UNA BREVE EXPRESIÓN:

Hace unos años, el frío, la humedad, la mala leche que me producía una tierra vacía y baldía me llevó hasta el extremo de hacerme perder mi espacio de confort. Con la idea de dejar una tierra virginal, llena de naturaleza y aventura a la que me enfrentaba en soledad, con una potente motocicleta que me permitía recorrer aquellos paraísos como un lobo estepario (o así, a mí, me lo parecía) andaba en busca de mi destino (¡?). Todo, desde luego, era una rara ficción a la que me había acostumbrado ante la soledad de una tierra esteparia, fría. de veranos más que calurosos, que finalmente me harto y me movió a marcharme.

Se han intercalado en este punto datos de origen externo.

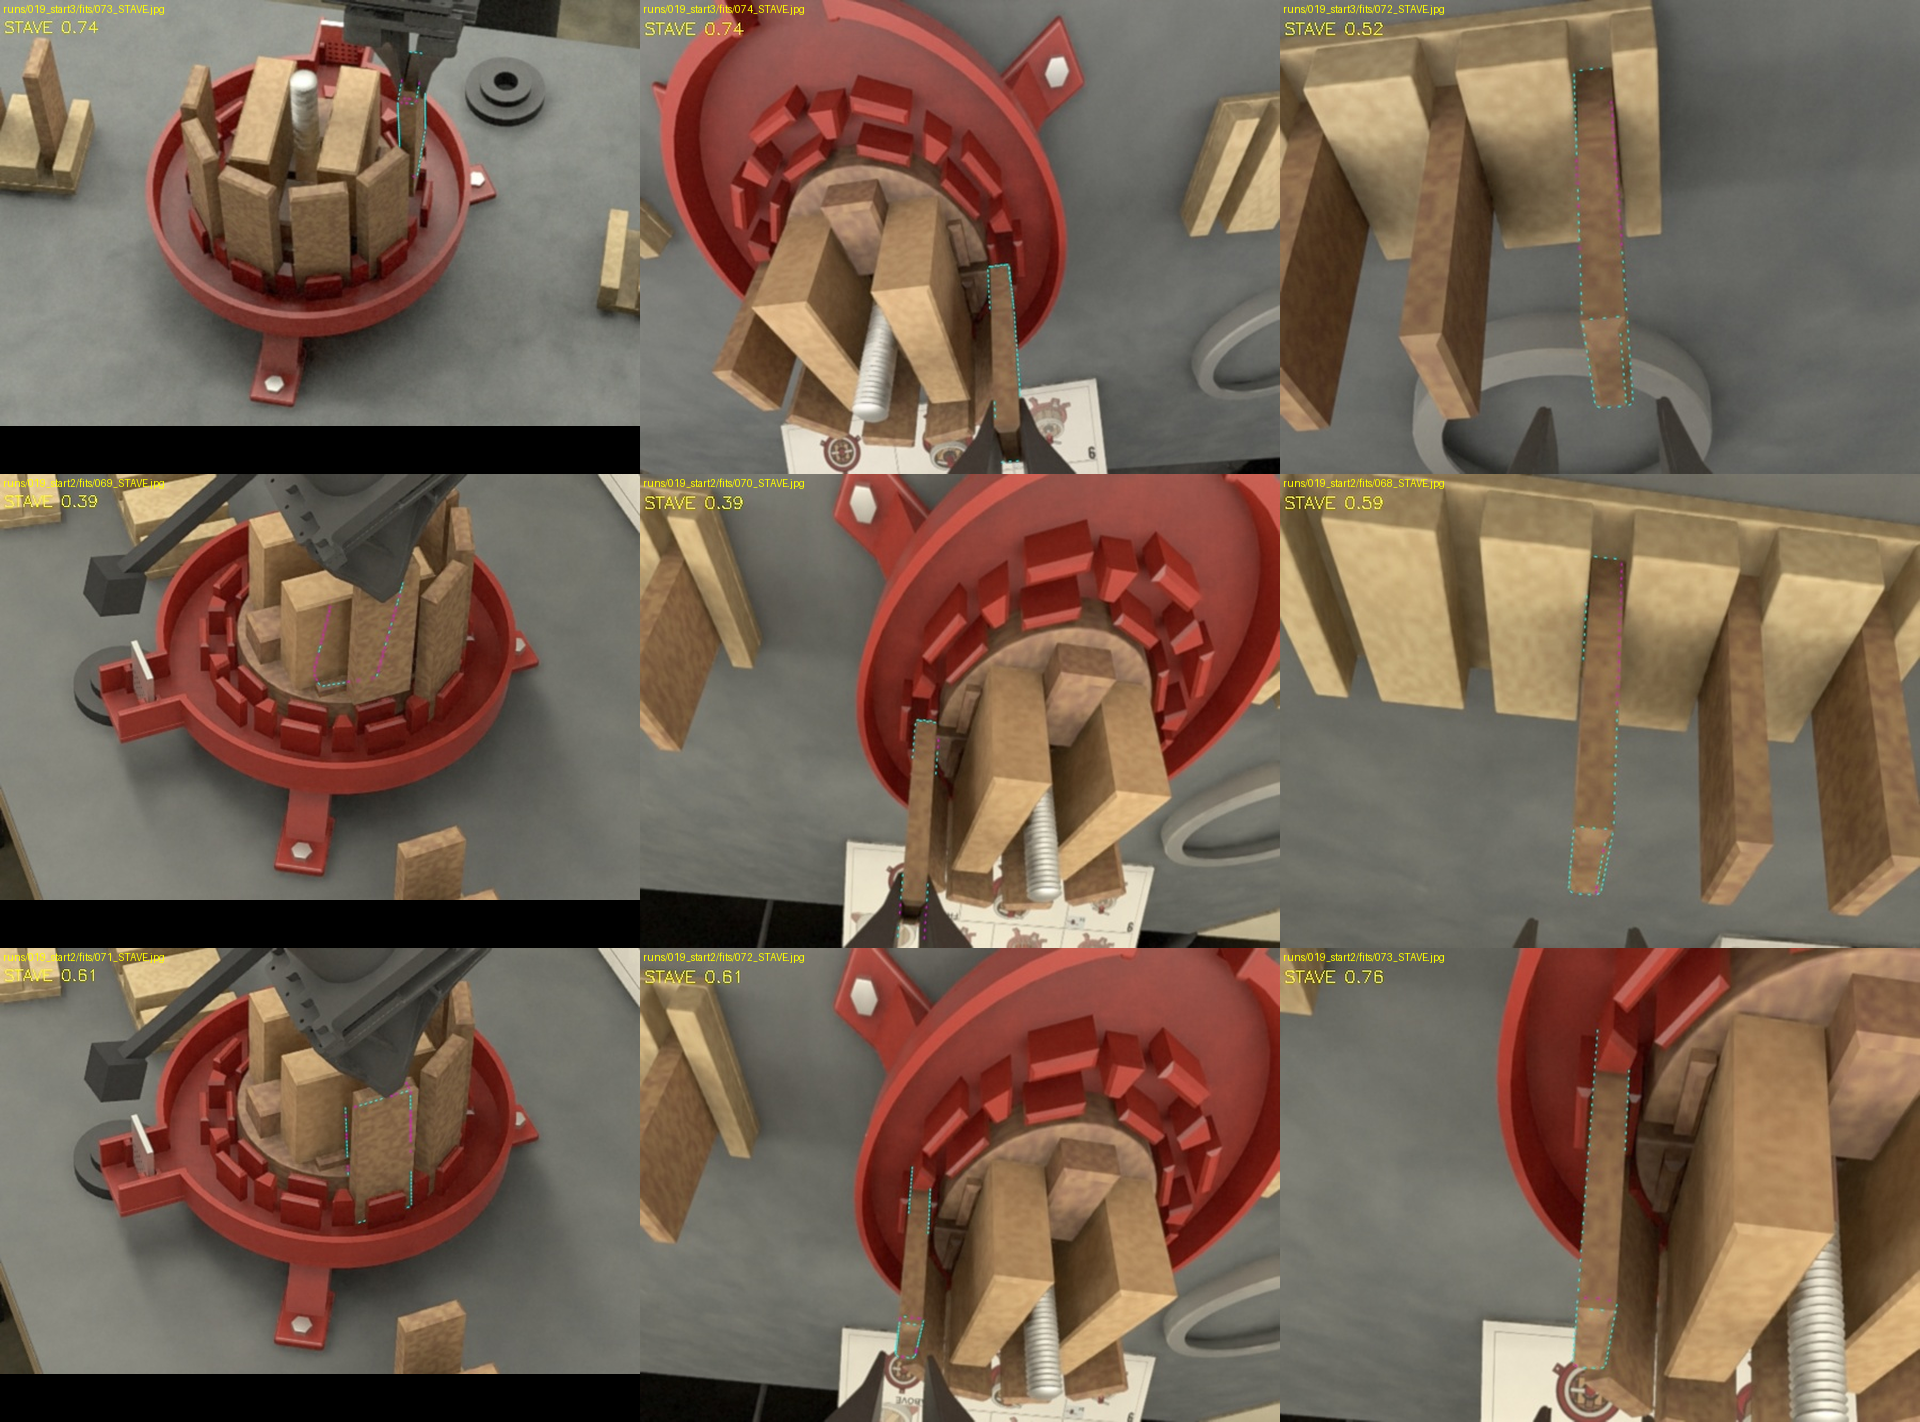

Busqué otros lugares, quería cambiar de sitio. Volver a mi vieja tierra: Zaragoza, descartado, por su clima y su masificación. Al sur, muy caluroso para alguien de Soria (no había dicho, hasta ahora, qué lugar era aquel páramo estepario). Cantabria; no, muy caro. Asturias, muy desconocido, muy húmedo. Galicia, muy difícil. El país vasco o Cataluña, no. No, con los separatistas (me decía). Luego: no a Extremadura, no a la otra Castilla. Me quedaba sólo El Levante, las islas me parecía muy agobiantes. Un punto se me antojó fácil, entrañable: Castellón. Lugar de costa, de puerto, se hacía agradable para la estancia, cerca de Benicàssim, cerca del mar. Clima benigno y próximo a todo lo que suponía el reverso de lo que hasta entonces había vivido. El lugar finalmente sería: el Grau de Castellón.

Excelente, sin masificación, con playas de finas arenas, limpio, próximo a los transportes públicos, al hospital, a la farmacia, al mercado, a los restaurantes a todos esos lugares y sitios que nos gusta tener a mano encontré una casa. Ciertamente, como imaginas, no todo fue el idilio que soñaba. Las cosas cambiaron, ya lo creo. Ahora, todo era más caro, en cualquier sitio se revelaban las colas de gente en todo: para comprar o ir a algún lado, al médico, al cine, son imprescindibles. ¡Las colas! Y más…

Así que, al lado del mar, en mi nuevo idílico domicilio, podía dedicarme a lo que más me gustaba.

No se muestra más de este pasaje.